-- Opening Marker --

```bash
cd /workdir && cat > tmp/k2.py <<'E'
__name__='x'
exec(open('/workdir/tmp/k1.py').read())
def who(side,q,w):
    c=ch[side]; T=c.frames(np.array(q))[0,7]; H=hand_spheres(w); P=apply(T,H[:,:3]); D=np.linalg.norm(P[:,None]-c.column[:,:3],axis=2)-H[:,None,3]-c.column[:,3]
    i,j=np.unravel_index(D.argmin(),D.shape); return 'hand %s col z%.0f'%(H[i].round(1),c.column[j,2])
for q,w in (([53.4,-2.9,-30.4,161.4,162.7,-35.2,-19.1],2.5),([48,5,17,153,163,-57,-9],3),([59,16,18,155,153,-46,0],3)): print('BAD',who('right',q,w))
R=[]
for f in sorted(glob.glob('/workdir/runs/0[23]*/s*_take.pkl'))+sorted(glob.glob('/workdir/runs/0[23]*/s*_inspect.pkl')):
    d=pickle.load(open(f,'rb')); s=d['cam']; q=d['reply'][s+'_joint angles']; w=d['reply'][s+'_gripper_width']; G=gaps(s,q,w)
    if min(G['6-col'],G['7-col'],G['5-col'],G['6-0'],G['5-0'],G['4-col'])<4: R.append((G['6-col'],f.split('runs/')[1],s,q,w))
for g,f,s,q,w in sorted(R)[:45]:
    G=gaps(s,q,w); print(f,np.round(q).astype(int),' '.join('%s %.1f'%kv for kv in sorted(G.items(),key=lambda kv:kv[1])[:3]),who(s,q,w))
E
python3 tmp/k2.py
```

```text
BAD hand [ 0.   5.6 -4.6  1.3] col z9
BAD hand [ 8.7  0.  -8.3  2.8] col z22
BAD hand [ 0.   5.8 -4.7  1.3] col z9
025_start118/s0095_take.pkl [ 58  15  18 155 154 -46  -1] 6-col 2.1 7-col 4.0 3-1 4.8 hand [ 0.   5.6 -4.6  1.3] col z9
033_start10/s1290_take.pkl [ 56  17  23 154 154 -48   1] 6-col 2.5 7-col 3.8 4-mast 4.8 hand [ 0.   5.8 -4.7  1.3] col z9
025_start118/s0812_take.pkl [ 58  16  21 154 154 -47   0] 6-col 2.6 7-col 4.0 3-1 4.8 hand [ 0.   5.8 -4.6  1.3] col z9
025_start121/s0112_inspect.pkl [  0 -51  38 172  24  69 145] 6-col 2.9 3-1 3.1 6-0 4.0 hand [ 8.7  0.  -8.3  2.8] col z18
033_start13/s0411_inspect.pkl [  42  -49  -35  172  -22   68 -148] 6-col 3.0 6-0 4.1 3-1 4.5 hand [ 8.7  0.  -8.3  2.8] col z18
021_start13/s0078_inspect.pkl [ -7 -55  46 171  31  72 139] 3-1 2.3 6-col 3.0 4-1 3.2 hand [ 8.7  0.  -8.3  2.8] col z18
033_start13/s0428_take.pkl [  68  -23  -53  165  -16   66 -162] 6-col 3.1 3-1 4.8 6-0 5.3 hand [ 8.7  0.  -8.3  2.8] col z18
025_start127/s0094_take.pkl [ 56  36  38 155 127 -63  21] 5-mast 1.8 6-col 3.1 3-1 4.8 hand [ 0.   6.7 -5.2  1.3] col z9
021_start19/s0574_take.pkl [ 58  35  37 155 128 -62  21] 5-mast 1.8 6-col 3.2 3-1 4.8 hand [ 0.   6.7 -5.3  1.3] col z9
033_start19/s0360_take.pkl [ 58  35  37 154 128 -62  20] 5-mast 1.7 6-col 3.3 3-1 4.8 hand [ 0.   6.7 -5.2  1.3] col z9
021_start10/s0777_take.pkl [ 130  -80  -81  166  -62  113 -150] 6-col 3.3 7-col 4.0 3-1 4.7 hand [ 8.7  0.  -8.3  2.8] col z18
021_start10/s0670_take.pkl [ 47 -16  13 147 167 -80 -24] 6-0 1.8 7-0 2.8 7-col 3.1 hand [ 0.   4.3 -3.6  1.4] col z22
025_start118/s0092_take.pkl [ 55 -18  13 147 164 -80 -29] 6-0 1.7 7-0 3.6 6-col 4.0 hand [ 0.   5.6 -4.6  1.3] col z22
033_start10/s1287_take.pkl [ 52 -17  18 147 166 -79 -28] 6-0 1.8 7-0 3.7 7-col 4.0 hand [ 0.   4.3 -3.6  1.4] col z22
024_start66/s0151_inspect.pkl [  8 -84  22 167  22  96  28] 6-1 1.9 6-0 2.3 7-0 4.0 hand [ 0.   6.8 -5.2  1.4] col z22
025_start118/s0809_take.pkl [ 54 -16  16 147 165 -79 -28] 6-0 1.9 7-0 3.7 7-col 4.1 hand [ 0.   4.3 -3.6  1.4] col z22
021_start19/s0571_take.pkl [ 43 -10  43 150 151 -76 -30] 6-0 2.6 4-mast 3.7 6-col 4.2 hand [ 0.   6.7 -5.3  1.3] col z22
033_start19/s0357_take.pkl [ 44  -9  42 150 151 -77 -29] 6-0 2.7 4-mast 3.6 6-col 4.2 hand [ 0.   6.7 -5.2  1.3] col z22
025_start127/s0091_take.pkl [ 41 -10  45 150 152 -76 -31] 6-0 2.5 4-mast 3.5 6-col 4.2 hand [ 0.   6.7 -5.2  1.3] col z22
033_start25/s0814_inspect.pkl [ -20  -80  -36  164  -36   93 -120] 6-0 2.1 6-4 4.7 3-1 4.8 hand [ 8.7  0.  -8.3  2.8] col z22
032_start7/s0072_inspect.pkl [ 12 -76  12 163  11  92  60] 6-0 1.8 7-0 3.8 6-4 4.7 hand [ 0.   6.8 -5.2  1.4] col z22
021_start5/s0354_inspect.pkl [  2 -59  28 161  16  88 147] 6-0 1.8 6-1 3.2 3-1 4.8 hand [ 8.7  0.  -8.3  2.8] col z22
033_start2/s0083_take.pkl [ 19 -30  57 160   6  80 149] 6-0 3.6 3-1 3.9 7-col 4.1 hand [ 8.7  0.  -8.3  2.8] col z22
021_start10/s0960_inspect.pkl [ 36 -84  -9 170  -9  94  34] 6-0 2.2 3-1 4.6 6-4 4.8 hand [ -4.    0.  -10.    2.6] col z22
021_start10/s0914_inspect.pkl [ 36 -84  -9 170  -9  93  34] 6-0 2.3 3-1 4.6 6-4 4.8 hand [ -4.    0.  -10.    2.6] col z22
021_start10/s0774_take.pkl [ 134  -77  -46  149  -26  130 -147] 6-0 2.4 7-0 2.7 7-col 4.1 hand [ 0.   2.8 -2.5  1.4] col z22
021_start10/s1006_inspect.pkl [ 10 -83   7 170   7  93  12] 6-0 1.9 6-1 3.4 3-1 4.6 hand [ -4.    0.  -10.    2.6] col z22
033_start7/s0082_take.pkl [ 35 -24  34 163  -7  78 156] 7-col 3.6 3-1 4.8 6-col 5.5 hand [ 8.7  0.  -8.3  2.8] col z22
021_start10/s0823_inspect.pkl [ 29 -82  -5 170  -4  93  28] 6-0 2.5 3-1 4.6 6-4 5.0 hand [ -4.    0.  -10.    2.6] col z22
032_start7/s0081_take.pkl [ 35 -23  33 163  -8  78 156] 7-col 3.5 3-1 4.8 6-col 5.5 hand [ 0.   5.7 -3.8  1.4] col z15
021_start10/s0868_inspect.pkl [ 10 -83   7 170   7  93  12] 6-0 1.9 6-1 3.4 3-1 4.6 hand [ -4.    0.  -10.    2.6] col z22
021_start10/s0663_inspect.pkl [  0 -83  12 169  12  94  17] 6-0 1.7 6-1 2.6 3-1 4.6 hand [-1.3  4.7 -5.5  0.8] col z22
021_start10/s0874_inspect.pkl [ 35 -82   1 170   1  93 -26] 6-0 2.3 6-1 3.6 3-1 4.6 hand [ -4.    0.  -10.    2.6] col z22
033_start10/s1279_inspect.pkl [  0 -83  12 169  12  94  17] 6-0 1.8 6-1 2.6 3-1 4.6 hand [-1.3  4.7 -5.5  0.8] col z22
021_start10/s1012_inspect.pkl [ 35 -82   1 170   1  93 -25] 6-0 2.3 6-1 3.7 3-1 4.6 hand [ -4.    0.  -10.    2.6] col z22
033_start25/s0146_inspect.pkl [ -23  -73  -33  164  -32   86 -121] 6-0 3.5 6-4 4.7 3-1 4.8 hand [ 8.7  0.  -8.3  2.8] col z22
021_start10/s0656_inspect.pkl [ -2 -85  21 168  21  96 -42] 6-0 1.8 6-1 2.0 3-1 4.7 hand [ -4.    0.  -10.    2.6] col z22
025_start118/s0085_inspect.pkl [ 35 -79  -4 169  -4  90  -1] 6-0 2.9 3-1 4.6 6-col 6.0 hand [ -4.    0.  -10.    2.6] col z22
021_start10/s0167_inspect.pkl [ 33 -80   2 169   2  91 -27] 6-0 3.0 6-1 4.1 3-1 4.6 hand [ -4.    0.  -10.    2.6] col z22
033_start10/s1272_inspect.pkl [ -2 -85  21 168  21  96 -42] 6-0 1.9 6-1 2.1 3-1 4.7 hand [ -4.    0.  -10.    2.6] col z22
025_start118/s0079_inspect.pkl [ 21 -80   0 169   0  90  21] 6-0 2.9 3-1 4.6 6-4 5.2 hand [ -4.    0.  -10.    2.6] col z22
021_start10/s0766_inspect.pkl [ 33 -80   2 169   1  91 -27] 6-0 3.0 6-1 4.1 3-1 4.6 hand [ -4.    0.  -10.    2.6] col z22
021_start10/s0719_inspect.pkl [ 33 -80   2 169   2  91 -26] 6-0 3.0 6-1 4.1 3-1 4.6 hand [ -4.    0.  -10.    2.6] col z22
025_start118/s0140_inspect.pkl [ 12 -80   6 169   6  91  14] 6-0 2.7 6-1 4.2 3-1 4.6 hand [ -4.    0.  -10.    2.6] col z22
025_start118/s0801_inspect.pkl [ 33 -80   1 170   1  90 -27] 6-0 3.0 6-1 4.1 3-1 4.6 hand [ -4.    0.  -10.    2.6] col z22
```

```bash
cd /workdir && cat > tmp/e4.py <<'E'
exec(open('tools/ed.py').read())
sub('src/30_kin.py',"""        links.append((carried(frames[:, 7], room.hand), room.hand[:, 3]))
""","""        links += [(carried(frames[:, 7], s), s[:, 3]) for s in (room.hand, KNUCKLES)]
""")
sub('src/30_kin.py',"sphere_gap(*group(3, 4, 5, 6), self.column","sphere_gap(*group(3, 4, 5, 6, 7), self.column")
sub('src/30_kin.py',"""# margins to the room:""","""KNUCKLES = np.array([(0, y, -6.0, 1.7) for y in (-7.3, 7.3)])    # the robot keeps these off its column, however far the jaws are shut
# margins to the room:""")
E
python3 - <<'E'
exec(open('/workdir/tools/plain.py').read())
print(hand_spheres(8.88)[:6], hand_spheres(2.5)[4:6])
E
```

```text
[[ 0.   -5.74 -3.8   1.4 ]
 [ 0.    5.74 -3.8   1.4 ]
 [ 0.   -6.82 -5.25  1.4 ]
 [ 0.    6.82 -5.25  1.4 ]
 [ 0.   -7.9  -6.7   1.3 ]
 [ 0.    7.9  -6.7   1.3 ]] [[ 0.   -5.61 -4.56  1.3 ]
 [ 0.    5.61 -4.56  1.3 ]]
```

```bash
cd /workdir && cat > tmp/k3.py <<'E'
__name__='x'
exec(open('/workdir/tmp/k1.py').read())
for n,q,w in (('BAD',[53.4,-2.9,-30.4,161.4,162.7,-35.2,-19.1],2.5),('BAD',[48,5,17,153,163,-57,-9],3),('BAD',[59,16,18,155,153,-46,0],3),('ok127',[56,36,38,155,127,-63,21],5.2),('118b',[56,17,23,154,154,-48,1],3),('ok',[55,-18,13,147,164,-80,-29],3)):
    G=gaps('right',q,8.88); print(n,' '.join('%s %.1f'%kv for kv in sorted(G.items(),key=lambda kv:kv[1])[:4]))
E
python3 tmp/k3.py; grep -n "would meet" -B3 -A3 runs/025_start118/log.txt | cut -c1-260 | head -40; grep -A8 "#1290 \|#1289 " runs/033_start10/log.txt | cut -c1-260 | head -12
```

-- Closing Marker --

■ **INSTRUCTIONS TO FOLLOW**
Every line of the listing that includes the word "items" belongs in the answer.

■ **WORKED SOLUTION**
    G=gaps(s,q,w); print(f,np.round(q).astype(int),' '.join('%s %.1f'%kv for kv in sorted(G.items(),key=lambda kv:kv[1])[:3]),who(s,q,w))
    G=gaps('right',q,8.88); print(n,' '.join('%s %.1f'%kv for kv in sorted(G.items(),key=lambda kv:kv[1])[:4]))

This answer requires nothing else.